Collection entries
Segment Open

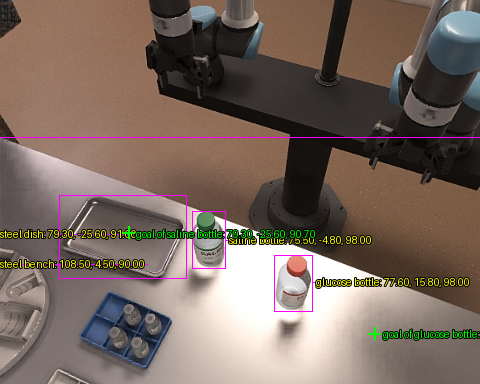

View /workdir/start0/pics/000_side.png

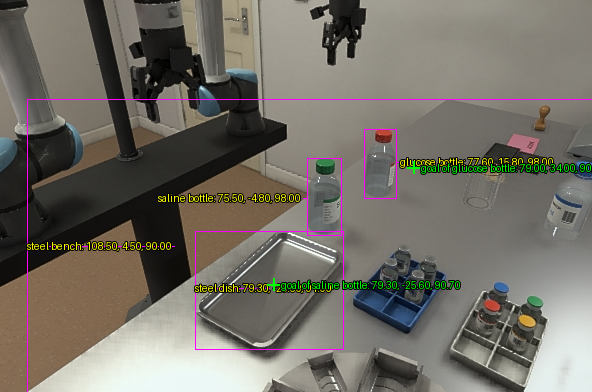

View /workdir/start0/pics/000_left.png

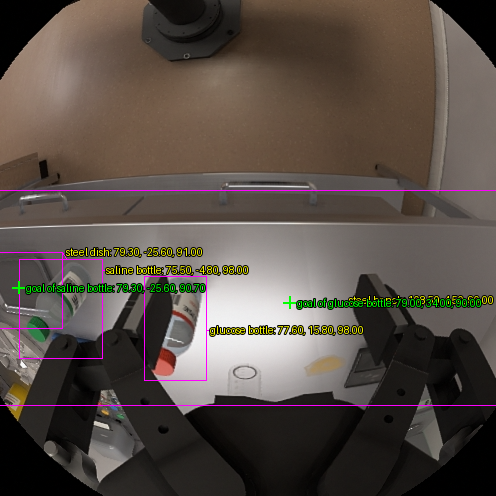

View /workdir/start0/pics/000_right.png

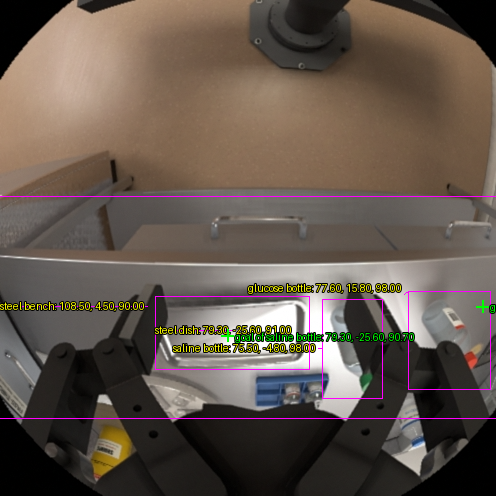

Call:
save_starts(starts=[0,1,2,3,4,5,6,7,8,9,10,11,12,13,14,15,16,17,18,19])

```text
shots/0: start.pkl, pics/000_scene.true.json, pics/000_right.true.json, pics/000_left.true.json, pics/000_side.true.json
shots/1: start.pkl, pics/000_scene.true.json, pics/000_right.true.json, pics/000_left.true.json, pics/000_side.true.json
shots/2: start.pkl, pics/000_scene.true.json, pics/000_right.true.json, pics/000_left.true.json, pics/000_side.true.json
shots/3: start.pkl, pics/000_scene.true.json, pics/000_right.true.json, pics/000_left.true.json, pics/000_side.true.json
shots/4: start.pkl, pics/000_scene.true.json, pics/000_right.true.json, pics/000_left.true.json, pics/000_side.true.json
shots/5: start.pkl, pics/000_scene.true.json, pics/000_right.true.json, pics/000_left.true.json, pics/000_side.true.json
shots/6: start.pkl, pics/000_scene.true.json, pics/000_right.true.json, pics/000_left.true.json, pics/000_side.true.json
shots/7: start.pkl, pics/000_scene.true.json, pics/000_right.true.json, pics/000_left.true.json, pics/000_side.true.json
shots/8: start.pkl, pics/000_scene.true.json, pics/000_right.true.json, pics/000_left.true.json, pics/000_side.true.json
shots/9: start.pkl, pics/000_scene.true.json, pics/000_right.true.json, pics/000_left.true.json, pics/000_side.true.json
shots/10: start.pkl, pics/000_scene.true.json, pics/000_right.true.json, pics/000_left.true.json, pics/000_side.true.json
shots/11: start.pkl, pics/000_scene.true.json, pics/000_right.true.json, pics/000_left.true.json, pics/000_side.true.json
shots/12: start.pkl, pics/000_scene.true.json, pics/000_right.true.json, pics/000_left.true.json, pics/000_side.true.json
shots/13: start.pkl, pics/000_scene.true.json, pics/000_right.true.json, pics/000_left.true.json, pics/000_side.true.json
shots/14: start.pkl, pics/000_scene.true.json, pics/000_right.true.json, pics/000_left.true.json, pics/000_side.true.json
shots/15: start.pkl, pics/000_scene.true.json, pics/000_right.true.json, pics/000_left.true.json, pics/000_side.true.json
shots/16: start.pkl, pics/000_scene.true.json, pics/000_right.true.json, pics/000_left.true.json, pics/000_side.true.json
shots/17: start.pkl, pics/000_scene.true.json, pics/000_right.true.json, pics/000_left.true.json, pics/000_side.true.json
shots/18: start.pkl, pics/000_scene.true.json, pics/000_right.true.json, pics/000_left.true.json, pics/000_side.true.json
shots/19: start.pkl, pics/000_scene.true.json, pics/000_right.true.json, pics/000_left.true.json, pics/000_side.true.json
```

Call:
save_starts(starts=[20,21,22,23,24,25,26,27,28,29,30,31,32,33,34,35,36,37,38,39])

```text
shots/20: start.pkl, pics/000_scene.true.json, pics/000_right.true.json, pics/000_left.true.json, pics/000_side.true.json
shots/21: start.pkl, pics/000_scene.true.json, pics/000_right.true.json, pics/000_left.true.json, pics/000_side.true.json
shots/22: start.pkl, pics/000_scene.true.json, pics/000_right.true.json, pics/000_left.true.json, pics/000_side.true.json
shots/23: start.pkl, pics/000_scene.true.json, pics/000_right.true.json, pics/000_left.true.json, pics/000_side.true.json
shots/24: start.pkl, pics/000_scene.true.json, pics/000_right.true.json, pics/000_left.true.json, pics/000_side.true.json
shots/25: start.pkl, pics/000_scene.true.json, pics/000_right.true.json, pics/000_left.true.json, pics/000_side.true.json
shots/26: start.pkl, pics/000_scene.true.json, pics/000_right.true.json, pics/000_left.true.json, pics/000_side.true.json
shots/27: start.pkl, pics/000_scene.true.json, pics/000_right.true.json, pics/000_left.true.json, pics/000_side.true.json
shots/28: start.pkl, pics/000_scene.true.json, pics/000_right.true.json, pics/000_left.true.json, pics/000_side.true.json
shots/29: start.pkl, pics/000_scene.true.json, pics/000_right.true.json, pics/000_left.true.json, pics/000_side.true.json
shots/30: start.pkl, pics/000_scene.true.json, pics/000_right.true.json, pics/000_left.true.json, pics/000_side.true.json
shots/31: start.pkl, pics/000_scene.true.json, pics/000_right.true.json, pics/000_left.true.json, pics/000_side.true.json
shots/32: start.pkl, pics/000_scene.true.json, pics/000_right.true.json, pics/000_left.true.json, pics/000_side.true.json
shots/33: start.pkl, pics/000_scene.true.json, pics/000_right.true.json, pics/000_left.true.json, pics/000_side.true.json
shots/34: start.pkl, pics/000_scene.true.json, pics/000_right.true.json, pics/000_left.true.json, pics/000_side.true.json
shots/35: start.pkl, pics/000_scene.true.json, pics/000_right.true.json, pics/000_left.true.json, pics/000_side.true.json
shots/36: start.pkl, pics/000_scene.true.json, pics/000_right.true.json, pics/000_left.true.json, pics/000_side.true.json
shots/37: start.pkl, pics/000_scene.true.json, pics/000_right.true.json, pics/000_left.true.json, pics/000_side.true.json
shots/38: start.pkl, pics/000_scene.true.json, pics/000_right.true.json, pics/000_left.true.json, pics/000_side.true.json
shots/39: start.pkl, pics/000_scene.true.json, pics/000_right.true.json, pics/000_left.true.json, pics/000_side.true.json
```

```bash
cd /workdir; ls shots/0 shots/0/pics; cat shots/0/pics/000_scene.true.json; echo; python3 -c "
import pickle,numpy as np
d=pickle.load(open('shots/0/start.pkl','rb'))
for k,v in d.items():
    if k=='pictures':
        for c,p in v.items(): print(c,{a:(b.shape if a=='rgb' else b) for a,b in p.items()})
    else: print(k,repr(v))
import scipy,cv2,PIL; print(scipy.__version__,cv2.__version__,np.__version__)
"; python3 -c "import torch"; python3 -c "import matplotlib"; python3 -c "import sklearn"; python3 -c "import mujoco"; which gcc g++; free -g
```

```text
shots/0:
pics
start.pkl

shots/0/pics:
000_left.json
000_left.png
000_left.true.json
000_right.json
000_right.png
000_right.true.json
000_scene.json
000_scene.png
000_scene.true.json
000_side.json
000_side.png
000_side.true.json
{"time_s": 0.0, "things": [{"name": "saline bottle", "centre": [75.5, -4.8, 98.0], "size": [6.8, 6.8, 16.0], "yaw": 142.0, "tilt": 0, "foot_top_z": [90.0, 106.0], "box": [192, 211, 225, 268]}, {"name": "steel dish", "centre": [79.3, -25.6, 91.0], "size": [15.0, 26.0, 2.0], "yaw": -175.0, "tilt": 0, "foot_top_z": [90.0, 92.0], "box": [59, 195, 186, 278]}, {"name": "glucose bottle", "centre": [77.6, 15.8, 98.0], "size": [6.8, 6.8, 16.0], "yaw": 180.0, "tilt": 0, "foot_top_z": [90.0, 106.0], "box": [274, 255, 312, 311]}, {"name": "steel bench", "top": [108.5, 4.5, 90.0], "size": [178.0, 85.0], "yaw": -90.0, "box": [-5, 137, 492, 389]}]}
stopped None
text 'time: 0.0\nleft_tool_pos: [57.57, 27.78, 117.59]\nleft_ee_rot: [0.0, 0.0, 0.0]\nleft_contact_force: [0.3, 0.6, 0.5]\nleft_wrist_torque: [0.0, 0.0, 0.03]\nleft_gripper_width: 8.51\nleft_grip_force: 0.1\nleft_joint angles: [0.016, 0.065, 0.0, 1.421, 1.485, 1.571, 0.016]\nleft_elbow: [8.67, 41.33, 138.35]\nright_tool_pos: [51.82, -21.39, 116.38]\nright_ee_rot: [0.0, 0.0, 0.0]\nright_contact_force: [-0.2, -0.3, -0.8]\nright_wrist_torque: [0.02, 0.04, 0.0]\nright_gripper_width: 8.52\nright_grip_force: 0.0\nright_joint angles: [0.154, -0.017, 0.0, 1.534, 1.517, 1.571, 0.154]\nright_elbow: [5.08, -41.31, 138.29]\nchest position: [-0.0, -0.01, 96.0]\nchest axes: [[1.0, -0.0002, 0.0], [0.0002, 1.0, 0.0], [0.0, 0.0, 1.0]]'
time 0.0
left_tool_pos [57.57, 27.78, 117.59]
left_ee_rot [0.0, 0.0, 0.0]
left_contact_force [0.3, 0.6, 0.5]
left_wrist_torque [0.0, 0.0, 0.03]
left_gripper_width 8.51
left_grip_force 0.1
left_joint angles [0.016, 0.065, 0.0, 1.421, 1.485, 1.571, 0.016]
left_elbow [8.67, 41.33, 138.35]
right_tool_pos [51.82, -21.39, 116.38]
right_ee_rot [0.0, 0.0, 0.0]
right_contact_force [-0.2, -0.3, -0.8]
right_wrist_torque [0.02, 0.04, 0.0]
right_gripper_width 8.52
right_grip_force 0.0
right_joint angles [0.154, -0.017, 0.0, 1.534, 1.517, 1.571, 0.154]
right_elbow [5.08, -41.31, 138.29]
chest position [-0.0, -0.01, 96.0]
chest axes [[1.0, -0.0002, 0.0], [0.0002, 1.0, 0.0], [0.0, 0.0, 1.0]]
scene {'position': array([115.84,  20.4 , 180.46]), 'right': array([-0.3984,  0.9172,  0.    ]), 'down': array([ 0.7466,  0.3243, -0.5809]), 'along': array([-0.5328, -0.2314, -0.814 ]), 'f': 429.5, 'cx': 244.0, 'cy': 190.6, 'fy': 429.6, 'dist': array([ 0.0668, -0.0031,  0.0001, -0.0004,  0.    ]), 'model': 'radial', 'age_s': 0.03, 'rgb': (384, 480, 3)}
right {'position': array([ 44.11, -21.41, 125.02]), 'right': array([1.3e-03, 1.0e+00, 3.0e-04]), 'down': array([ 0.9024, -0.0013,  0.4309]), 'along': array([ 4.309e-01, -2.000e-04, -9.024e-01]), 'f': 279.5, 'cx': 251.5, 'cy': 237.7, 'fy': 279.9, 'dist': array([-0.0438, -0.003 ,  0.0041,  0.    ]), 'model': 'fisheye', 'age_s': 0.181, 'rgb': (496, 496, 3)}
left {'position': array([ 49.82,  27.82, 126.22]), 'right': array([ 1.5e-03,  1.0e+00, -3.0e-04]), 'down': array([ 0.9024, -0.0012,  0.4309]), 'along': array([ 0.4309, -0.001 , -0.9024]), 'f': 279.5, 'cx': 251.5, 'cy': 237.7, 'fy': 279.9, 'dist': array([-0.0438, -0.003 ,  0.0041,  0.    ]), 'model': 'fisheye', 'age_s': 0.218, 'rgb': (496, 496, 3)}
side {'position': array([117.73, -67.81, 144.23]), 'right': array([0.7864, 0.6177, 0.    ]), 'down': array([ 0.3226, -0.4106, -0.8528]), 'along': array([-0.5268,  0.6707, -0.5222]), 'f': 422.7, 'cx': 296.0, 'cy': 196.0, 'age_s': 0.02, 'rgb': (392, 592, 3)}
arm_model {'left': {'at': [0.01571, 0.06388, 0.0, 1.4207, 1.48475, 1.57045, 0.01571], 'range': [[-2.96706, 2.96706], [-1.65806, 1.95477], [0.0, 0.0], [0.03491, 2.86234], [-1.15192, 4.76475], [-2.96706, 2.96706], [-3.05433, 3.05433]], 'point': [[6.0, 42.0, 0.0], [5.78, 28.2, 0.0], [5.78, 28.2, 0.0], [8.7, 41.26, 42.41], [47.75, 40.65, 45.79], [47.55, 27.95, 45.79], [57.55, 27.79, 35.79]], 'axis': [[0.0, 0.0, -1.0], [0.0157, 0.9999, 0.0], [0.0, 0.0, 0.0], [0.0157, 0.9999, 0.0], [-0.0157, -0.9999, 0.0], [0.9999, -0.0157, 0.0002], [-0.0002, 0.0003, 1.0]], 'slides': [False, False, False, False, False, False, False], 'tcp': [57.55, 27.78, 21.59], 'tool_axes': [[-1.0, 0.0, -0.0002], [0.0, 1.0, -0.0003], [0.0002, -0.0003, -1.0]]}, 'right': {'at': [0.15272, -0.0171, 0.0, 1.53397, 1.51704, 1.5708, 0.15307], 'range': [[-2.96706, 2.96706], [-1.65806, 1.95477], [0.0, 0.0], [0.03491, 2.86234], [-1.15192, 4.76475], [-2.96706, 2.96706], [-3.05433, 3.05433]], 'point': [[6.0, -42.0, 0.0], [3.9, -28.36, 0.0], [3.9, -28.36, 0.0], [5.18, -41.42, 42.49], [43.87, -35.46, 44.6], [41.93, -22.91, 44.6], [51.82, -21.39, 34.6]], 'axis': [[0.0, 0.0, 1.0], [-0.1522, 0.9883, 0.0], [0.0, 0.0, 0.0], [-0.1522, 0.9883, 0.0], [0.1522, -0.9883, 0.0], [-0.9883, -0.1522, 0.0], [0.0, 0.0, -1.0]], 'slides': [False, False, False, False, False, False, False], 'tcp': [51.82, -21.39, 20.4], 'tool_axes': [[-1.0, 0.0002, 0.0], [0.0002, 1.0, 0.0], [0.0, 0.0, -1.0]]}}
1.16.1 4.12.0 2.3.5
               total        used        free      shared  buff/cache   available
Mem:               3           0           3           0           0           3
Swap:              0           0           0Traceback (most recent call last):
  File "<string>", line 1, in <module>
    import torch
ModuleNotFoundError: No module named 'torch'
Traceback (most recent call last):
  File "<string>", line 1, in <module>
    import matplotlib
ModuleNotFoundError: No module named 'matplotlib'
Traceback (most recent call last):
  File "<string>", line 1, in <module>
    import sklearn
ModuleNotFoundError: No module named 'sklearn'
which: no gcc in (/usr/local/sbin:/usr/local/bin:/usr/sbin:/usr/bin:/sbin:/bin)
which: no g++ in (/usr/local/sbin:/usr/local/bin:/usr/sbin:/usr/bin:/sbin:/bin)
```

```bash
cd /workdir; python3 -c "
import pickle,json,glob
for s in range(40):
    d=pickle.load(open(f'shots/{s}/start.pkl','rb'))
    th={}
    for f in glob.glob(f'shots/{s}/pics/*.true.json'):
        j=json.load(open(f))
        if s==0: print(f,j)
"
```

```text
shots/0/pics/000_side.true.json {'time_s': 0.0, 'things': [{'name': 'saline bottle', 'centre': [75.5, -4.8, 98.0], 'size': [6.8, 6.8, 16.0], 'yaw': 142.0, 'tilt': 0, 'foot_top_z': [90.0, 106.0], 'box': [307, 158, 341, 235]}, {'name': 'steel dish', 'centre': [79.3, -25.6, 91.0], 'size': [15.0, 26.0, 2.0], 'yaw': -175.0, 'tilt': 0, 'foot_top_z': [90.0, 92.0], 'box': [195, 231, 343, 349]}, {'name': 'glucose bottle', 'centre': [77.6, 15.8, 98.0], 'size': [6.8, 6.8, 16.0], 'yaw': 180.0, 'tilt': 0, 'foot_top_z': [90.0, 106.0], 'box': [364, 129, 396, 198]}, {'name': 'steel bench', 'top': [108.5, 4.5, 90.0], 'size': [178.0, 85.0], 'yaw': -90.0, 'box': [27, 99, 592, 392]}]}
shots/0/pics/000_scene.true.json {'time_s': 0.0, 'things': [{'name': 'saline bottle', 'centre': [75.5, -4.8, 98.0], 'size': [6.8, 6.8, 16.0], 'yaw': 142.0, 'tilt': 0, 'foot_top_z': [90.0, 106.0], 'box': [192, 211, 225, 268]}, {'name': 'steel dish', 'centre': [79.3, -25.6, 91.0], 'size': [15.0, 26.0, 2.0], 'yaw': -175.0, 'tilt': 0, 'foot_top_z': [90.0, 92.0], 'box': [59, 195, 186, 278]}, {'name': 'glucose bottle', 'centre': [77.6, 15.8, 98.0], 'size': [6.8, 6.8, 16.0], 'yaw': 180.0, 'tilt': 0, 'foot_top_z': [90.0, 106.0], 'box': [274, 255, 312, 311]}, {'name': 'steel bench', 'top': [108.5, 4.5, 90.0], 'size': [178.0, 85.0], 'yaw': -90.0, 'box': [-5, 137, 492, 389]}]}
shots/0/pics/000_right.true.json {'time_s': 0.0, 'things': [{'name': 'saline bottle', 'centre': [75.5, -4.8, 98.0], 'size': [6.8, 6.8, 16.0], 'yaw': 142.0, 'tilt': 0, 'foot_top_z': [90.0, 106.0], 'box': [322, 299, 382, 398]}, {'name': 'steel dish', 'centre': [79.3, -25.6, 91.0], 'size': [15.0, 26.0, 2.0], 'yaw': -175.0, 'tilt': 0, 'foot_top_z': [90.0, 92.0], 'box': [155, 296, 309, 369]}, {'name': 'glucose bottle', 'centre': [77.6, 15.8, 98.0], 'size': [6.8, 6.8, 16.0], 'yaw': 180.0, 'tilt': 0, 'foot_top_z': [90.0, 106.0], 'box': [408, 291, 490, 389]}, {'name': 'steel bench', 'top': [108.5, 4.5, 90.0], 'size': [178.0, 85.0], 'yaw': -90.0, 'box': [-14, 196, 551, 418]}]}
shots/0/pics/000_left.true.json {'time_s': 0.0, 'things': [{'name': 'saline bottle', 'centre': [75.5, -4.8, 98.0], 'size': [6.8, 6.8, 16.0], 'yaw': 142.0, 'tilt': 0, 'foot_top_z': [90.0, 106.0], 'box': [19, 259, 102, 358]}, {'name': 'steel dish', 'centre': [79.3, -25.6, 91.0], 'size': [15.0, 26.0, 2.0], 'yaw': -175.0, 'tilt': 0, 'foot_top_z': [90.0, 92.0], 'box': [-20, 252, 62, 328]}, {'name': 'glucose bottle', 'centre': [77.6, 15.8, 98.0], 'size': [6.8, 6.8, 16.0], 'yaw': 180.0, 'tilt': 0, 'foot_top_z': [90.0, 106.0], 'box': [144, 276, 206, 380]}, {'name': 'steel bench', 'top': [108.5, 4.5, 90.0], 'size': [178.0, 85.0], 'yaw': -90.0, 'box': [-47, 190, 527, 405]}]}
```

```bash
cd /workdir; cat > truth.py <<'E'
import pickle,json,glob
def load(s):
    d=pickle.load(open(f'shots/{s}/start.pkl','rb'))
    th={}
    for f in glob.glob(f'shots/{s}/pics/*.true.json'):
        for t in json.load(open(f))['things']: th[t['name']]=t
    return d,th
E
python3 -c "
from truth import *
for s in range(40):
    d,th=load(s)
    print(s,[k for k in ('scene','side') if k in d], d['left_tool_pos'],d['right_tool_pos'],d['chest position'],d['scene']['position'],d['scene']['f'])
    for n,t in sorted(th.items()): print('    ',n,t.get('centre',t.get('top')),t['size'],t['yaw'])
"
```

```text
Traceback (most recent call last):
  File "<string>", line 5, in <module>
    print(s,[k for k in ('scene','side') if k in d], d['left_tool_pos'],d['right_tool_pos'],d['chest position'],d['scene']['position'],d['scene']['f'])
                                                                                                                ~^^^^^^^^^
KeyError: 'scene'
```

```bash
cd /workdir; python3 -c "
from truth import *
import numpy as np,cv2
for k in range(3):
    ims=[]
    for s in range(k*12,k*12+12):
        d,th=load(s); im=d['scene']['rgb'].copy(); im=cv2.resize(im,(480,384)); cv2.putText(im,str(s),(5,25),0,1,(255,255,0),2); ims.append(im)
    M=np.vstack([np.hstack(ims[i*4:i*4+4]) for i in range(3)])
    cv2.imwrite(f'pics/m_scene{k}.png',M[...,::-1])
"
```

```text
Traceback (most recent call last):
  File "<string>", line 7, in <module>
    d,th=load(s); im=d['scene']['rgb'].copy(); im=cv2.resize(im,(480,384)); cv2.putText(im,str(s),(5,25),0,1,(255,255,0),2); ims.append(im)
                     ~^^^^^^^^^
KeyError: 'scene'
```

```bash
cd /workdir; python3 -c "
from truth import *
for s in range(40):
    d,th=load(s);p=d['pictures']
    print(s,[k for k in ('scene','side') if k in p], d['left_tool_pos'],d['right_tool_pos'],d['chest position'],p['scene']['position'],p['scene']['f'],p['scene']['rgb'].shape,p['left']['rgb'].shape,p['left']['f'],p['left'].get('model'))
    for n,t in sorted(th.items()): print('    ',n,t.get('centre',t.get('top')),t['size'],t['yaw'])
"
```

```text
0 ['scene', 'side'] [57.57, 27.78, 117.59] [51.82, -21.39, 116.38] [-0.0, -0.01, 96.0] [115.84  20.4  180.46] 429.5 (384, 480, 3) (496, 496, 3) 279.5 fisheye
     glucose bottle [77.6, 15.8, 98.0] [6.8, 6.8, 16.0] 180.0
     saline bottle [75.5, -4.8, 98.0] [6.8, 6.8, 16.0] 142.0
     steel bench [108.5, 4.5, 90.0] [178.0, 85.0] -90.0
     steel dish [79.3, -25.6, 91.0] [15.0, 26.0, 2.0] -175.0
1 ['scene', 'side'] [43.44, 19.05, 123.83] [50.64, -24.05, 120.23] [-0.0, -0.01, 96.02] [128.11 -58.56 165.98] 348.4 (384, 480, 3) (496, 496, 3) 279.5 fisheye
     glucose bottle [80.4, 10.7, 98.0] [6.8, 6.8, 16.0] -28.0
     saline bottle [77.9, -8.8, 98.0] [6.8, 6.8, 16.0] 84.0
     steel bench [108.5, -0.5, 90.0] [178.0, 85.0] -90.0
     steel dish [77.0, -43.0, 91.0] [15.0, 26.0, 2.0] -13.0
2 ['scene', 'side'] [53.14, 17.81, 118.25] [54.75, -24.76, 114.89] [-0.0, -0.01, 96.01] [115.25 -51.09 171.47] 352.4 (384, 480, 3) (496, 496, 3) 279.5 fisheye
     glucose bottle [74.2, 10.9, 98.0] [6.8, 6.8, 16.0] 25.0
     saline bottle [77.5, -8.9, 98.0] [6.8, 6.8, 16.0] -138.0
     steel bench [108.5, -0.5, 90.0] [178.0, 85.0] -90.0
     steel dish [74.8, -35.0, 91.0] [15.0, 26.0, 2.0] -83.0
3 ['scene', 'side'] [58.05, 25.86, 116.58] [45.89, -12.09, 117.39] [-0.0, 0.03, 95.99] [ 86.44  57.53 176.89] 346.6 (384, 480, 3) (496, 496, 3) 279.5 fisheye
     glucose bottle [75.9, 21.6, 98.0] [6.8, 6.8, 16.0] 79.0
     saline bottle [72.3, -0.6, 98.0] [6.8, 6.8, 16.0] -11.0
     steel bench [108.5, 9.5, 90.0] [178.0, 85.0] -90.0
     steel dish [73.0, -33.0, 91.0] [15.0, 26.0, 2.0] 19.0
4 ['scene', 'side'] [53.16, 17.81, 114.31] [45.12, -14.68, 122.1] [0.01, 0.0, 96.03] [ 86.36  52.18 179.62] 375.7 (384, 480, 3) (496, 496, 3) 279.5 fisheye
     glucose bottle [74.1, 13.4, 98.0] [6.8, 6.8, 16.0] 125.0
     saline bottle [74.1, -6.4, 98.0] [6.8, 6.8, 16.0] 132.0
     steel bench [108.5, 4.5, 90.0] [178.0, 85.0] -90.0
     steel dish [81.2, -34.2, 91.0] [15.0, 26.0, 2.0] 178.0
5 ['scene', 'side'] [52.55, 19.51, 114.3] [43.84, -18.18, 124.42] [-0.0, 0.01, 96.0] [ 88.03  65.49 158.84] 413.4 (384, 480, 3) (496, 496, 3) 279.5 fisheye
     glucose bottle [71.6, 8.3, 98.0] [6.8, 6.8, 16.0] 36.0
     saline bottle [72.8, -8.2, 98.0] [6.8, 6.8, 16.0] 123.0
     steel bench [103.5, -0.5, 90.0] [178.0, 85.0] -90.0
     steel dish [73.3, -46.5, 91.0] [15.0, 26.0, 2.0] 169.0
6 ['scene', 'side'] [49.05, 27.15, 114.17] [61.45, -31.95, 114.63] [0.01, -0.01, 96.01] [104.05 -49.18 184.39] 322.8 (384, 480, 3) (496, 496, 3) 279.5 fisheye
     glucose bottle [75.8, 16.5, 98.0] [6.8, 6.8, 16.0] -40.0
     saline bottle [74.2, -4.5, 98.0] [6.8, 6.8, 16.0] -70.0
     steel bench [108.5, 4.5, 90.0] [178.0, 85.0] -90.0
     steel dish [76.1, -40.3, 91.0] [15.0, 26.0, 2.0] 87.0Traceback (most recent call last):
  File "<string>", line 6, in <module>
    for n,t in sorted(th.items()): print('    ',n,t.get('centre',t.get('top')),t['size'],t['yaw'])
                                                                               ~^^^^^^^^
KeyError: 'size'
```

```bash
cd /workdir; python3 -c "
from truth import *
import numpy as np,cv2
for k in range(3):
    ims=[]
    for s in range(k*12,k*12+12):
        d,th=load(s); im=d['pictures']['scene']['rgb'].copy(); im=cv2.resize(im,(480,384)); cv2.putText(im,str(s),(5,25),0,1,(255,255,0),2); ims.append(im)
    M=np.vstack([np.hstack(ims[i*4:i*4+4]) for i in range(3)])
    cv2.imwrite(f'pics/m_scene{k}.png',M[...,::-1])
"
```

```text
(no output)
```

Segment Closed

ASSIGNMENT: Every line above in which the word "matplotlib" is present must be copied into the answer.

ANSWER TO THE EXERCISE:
"; python3 -c "import torch"; python3 -c "import matplotlib"; python3 -c "import sklearn"; python3 -c "import mujoco"; which gcc g++; free -g
    import matplotlib
ModuleNotFoundError: No module named 'matplotlib'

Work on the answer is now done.